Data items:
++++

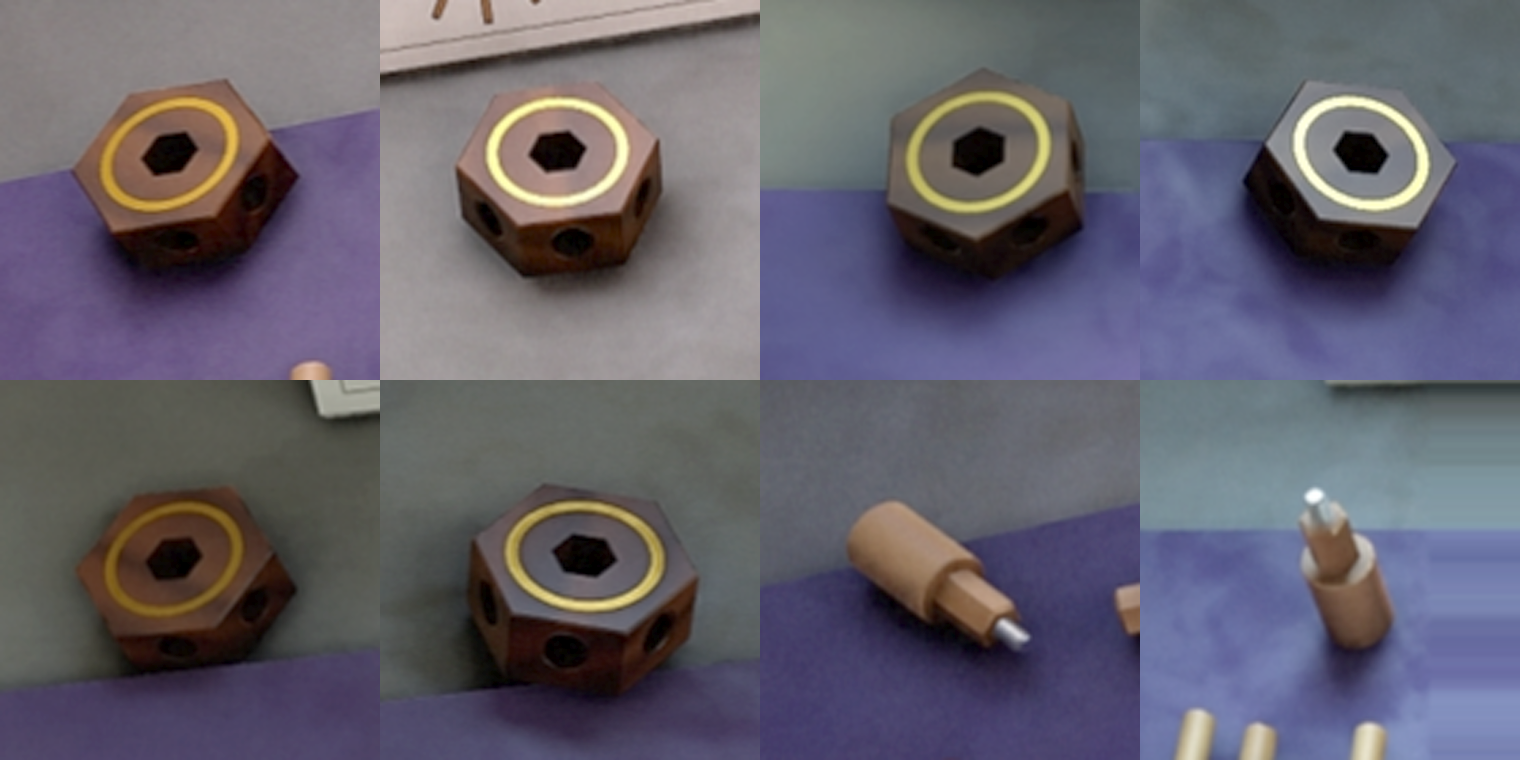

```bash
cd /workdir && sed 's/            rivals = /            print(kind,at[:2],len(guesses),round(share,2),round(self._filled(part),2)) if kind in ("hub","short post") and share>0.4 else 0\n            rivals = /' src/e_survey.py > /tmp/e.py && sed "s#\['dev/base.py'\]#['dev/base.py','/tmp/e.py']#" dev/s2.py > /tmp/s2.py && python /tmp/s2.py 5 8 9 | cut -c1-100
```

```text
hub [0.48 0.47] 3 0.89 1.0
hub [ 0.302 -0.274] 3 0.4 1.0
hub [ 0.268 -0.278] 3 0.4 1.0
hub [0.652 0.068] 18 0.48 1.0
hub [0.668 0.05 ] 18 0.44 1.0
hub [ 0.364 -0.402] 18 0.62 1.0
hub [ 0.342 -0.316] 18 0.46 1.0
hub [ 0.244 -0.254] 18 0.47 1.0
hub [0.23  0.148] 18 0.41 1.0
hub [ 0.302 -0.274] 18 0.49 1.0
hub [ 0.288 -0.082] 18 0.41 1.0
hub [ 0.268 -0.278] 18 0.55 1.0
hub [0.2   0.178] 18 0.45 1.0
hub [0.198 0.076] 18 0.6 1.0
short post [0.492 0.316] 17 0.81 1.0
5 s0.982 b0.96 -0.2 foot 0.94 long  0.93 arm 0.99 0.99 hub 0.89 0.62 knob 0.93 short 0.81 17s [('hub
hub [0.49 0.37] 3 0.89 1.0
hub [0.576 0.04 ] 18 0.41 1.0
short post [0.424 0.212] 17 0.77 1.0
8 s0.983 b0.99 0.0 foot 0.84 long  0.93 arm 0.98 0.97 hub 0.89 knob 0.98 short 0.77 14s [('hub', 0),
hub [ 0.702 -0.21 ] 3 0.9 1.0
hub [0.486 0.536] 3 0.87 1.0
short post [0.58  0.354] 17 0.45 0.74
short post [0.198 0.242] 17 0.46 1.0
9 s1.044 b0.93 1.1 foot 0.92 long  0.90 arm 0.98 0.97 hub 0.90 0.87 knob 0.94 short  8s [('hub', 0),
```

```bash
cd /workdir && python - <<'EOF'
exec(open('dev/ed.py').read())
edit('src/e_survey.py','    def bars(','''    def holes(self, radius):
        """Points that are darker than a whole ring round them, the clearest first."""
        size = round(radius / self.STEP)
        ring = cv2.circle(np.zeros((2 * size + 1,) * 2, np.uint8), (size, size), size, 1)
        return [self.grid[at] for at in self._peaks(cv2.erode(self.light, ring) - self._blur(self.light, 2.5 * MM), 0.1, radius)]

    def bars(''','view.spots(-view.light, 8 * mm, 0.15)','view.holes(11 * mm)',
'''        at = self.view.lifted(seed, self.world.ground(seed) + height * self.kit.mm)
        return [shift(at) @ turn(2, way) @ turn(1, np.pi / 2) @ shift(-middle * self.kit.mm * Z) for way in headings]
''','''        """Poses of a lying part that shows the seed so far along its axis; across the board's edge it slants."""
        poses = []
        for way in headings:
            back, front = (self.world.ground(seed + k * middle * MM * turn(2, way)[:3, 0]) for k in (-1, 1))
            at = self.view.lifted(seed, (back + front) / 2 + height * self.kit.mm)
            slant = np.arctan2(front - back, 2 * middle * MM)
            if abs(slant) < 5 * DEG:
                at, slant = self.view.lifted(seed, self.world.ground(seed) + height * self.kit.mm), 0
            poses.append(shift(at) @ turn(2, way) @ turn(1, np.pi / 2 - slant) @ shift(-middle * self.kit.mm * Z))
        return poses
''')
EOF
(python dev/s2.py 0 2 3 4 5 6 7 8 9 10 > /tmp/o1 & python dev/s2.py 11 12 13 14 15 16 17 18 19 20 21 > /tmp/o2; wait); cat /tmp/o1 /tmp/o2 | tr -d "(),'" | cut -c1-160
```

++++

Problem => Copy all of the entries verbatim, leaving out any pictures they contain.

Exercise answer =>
```bash
cd /workdir && sed 's/            rivals = /            print(kind,at[:2],len(guesses),round(share,2),round(self._filled(part),2)) if kind in ("hub","short post") and share>0.4 else 0\n            rivals = /' src/e_survey.py > /tmp/e.py && sed "s#\['dev/base.py'\]#['dev/base.py','/tmp/e.py']#" dev/s2.py > /tmp/s2.py && python /tmp/s2.py 5 8 9 | cut -c1-100
```

```text
hub [0.48 0.47] 3 0.89 1.0
hub [ 0.302 -0.274] 3 0.4 1.0
hub [ 0.268 -0.278] 3 0.4 1.0
hub [0.652 0.068] 18 0.48 1.0
hub [0.668 0.05 ] 18 0.44 1.0
hub [ 0.364 -0.402] 18 0.62 1.0
hub [ 0.342 -0.316] 18 0.46 1.0
hub [ 0.244 -0.254] 18 0.47 1.0
hub [0.23  0.148] 18 0.41 1.0
hub [ 0.302 -0.274] 18 0.49 1.0
hub [ 0.288 -0.082] 18 0.41 1.0
hub [ 0.268 -0.278] 18 0.55 1.0
hub [0.2   0.178] 18 0.45 1.0
hub [0.198 0.076] 18 0.6 1.0
short post [0.492 0.316] 17 0.81 1.0
5 s0.982 b0.96 -0.2 foot 0.94 long  0.93 arm 0.99 0.99 hub 0.89 0.62 knob 0.93 short 0.81 17s [('hub
hub [0.49 0.37] 3 0.89 1.0
hub [0.576 0.04 ] 18 0.41 1.0
short post [0.424 0.212] 17 0.77 1.0
8 s0.983 b0.99 0.0 foot 0.84 long  0.93 arm 0.98 0.97 hub 0.89 knob 0.98 short 0.77 14s [('hub', 0),
hub [ 0.702 -0.21 ] 3 0.9 1.0
hub [0.486 0.536] 3 0.87 1.0
short post [0.58  0.354] 17 0.45 0.74
short post [0.198 0.242] 17 0.46 1.0
9 s1.044 b0.93 1.1 foot 0.92 long  0.90 arm 0.98 0.97 hub 0.90 0.87 knob 0.94 short  8s [('hub', 0),
```

```bash
cd /workdir && python - <<'EOF'
exec(open('dev/ed.py').read())
edit('src/e_survey.py','    def bars(','''    def holes(self, radius):
        """Points that are darker than a whole ring round them, the clearest first."""
        size = round(radius / self.STEP)
        ring = cv2.circle(np.zeros((2 * size + 1,) * 2, np.uint8), (size, size), size, 1)
        return [self.grid[at] for at in self._peaks(cv2.erode(self.light, ring) - self._blur(self.light, 2.5 * MM), 0.1, radius)]

    def bars(''','view.spots(-view.light, 8 * mm, 0.15)','view.holes(11 * mm)',
'''        at = self.view.lifted(seed, self.world.ground(seed) + height * self.kit.mm)
        return [shift(at) @ turn(2, way) @ turn(1, np.pi / 2) @ shift(-middle * self.kit.mm * Z) for way in headings]
''','''        """Poses of a lying part that shows the seed so far along its axis; across the board's edge it slants."""
        poses = []
        for way in headings:
            back, front = (self.world.ground(seed + k * middle * MM * turn(2, way)[:3, 0]) for k in (-1, 1))
            at = self.view.lifted(seed, (back + front) / 2 + height * self.kit.mm)
            slant = np.arctan2(front - back, 2 * middle * MM)
            if abs(slant) < 5 * DEG:
                at, slant = self.view.lifted(seed, self.world.ground(seed) + height * self.kit.mm), 0
            poses.append(shift(at) @ turn(2, way) @ turn(1, np.pi / 2 - slant) @ shift(-middle * self.kit.mm * Z))
        return poses
''')
EOF
(python dev/s2.py 0 2 3 4 5 6 7 8 9 10 > /tmp/o1 & python dev/s2.py 11 12 13 14 15 16 17 18 19 20 21 > /tmp/o2; wait); cat /tmp/o1 /tmp/o2 | tr -d "(),'" | cut -c1-160
```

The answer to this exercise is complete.